Ninguém apeou. O Capitão perguntou gritando: – Viram um jagunço magro, barbudo,
armado até os dentes por estas bandas? E agora? O Escoteiro tem uma só palavra
falar o que? – Não Senhor. Chegamos aqui às duas da manhã. Só deu para fazer
uma sopinha um café e já íamos partir. – Vão para onde? Malacacheta Senhor
Capitão. Fazer o que lá? Nosso Chefe soube que tem um grupo Escoteiro lá. – Acho
que não tem, passei por lá há dois anos. – Nosso Chefe Sansão disse que sim!
Nos olhou ressabiado deu até logo e partiu. Pegamos as bicicletas, arrumamos
tudo e quando íamos partir um barulho no mato e surgiu Margarida. – Ainda bem
que não disseram nada, falou. Estava com a Loló (fuzil) armada e se dissesse
que me viram iam levar uns tiros no rabo!
Foi embora cantando. ¶“Sordado marvado, sai da carçada que lá vai porva!”¶.

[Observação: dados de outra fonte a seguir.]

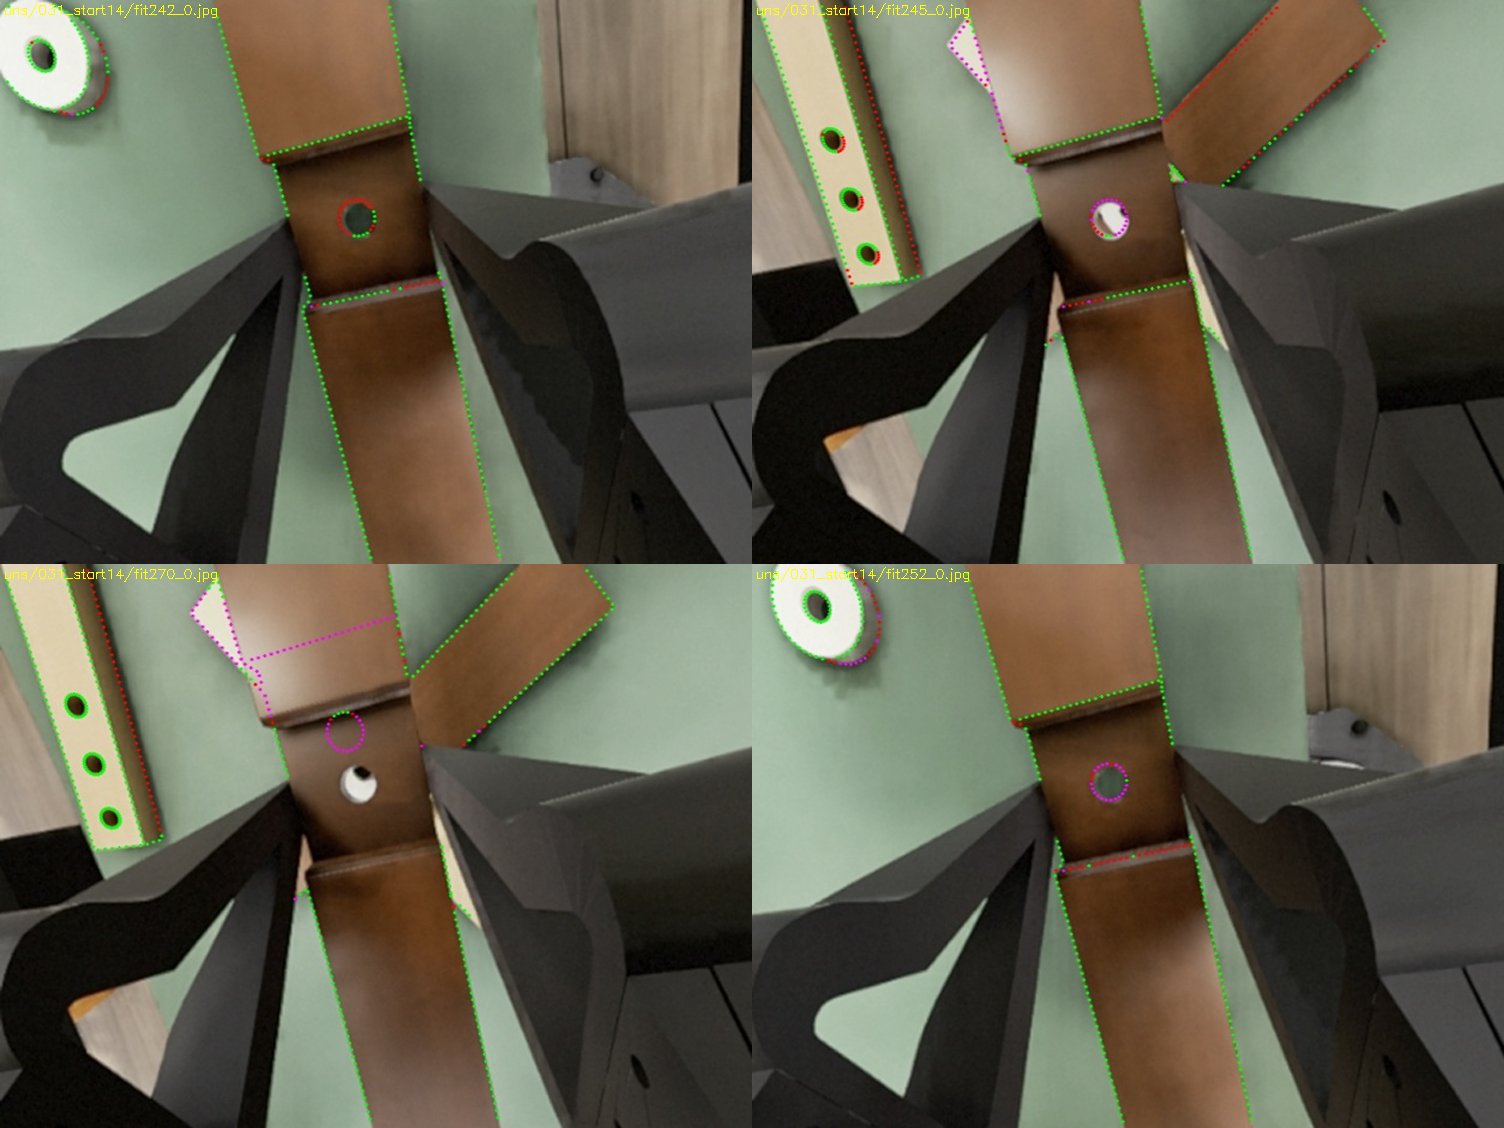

Resolvemos voltar para nossa cidade. O Chefe Sansão que nos desculpasse. Para
dizer a verdade eu estava com as calças toda molhada e outros com elas
borradas. Não dava mais para prosseguir. Nunca mais ouvimos falar de Margarida.
Do capitão não. Era famoso. Quando a cadeia estava cheia, pegava uns
ladrõezinhos de fancaria colocava em fila e saiam pelas ruas da cidade e fazendo-os
gritarem – Roubei galinha! Roubei o porquinho da dona Noêmia. Bebi demais, sou
pinguço! Depois soltava. Pois é. Seis meses depois recebemos a visita dos
Escoteiros de Malacacheta. Não acreditaram em nossa história, mas conheciam
Margarida. Ficamos amigos e fomos varias vezes na cidade deles a convite. Bons
tempos, tempos que uma bicicleta ou um Vulcabrás nos pés nos levava a aventuras
inimagináveis. E Margarida? Sumiu no mundo.